The Commission will consider whether to adopt proxy rule amendments to provide investors who use proxy voting advice with more transparent, accurate, and complete information on which to make voting decisions, without imposing undue costs or delays.
The second item on the agenda says the Commission will consider whether to publish supplementary guidance to the Commission Guidance Regarding Proxy Voting Responsibilities of Investment Advisers, Release No. IA-5325 (Aug. 21, 2019), 84 FR 47420 (Sept. 10, 2019), regarding how the fiduciary duty and rule 206(4)-6 under the Investment Advisers Act of 1940 relate to an investment adviser’s proxy voting on behalf of clients.
The last time I blogged about the Commission calendaring an open meeting it was cancelled on fairly short notice. The proposed rules on proxy advisors are top of mind for many so hopefully the Commission keeps this meeting – those interested can listen in via audio webcast on the SEC’s website.
And, if rules are adopted, we’ll be covering this and discussing what it means at our upcoming “Proxy Disclosure” & “Executive Pay” Conferences – which will be held entirely virtually over three days – September 21 – 23. We’ve offered a Live Nationwide Video Webcast for our conferences for years – one of the only events to do so – and we’re excited to build on that platform and make your digital experience better than ever. Act now to get an “early bird” discount – here’s the registration information.
Return to Sender: Company Received $250 Million in Relief Funds – But Board Gives it Back
A recent Harvard Business Review article provides a quick read about how one company decided to return $250 million in government relief funds. The funds weren’t part of the PPP rollout fiasco where some companies applied for funds and then returned them as questions mounted about good-faith need certifications. So, with continued economic uncertainty some might question what led a company entitled to funds to give the money back.
As the article explains, the board decided to do what was right and made a unanimous decision to return the money. The article is in the form of a Q&A with the company’s CEO and provides a good case study illustrating board deliberations that considered “stakeholder interests.” The article says the CEO hopes to influence discussions in other boardrooms:
We’re a publicly traded company, and if our decision to return the money helps give other companies a bit of air cover to make the same decision, that’s a good thing. If more companies that aren’t risking their survival decide to return the money, millions will turn into billions of extra funding that can go to those truly in need. Then, hopefully, we emerge stronger as a country. There’s been a decade-long debate about ESG and the role of a company. In my opinion, we’re at a unique time in which CEOs need to act.
Fall Shareholder Engagement: Prep Questions
Here’s something I recently blogged on CompensationStandards.com: Off-season shareholder engagement is always important but this year it may be even more so with attention focused on social issues, company responses to the pandemic and related matters. As proxy seasons seem to be rolling from one right into the next, Teneo recently issued a memo titled “20 Imperatives for Fall 2020 Shareholder Engagement” to help companies prepare for upcoming off-season shareholder engagement and the 2021 proxy season.

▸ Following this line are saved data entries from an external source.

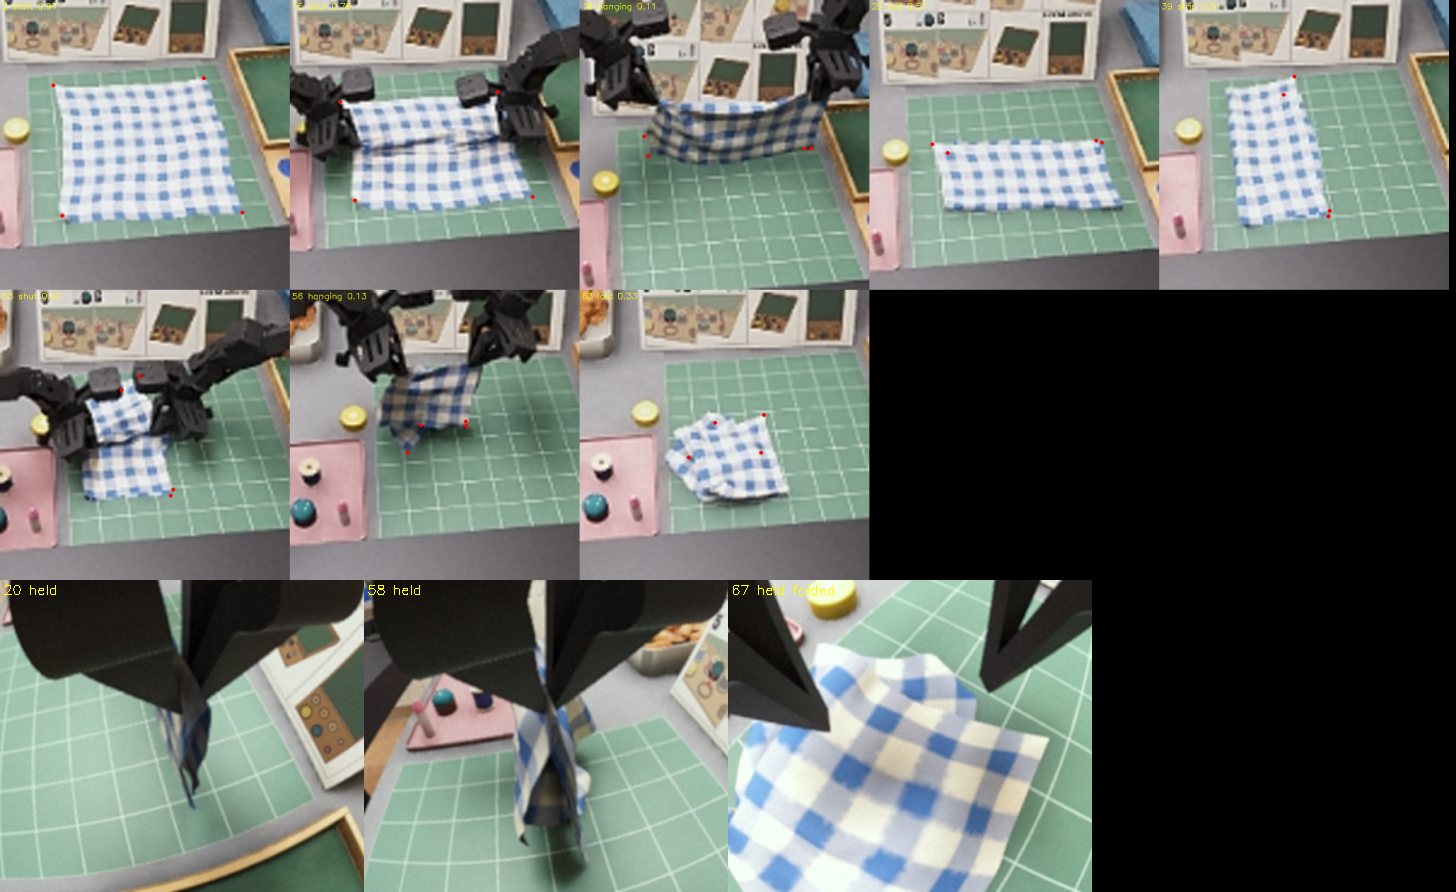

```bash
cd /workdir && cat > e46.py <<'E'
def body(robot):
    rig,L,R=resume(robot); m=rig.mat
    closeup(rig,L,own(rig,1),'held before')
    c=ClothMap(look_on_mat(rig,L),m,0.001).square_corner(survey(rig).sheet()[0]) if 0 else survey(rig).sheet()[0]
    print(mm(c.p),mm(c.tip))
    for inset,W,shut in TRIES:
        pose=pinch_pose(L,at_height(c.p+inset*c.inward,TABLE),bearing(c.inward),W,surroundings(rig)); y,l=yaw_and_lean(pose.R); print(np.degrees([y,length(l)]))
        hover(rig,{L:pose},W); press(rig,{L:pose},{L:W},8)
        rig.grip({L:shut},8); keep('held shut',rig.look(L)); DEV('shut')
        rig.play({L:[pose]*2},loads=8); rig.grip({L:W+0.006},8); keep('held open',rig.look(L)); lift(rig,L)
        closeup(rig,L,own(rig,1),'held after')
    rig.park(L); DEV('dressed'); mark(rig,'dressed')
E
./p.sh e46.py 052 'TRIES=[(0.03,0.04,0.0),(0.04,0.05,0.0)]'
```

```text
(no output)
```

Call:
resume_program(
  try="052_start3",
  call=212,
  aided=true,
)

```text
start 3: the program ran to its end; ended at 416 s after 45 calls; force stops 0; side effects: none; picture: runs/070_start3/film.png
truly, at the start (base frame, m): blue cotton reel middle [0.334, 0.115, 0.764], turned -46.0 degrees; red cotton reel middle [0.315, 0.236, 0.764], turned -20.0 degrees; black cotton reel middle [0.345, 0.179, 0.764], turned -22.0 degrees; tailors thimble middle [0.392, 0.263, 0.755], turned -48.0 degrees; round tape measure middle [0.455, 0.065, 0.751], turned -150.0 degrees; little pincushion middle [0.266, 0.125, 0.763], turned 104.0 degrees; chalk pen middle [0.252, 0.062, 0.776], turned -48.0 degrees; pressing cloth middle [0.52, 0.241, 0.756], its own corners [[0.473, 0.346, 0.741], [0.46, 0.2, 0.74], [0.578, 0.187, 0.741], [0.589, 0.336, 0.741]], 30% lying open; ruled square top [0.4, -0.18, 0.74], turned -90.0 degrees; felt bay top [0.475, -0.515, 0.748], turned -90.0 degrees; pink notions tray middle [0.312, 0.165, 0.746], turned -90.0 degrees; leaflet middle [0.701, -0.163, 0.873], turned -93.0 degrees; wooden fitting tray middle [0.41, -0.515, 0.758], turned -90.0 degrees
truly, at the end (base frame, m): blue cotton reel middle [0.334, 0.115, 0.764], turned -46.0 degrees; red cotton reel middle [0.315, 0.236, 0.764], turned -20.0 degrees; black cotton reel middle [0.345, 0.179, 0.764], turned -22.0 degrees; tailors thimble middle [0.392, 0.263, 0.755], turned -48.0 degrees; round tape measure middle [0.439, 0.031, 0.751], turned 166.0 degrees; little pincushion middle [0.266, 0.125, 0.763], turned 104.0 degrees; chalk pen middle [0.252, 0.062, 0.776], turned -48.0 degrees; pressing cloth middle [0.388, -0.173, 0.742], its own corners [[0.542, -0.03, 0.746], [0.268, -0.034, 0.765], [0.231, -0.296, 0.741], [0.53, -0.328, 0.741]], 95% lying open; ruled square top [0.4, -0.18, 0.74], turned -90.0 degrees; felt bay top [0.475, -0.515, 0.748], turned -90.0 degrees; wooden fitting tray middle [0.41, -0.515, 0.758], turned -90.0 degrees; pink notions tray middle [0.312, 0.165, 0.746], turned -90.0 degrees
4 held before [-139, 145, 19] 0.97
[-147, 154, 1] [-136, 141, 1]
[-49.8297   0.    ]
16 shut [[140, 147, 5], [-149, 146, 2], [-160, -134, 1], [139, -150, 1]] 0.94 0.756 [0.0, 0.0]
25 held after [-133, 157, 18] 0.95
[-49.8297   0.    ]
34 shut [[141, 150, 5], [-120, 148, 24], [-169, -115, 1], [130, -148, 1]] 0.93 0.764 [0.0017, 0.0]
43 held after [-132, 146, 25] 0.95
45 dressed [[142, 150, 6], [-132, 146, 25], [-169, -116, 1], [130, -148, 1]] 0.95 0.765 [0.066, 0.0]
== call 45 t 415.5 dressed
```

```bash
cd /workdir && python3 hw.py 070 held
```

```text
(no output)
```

The memo lists 20 topics and questions, primarily focused on diversity and executive compensation and suggests companies prepare for Fall engagement by asking themselves those questions. Here are a few:
– Strategy: How are we reassessing and resetting our strategy, business, brand, and reputation to align with the new normal? Over the medium and long term, the new normal may call for a different strategy, brand changes that mitigate inclusiveness concerns, or a reprioritization of business lines. Stakeholders will view the strategy through a new lens and expect companies to do the same.
– Diversity Goals: Should we set and disclose concrete diversity goals? The evolution of sustainability reporting has led to the practice of companies setting and disclosing concrete goals, typically relating to the environment. It is less common for companies to set and disclose any goals relating to social issues. However, the current environment could prompt investor calls for goal setting on this issue as well.
– Consistent Grant Values: How will our year-over-year grant values be perceived by investors? Maintaining year-over-year grant values during periods of extreme stock price volatility poses a unique set of challenges. While lowering annual grant values may raise retention and motivation concerns, proxy advisors and many shareholders expect lower grant date values when the stock price is low, as granting more shares has a dilutive effect. The recent stock market rally has only increased the scrutiny of significant gains from equity awards at the height of the pandemic.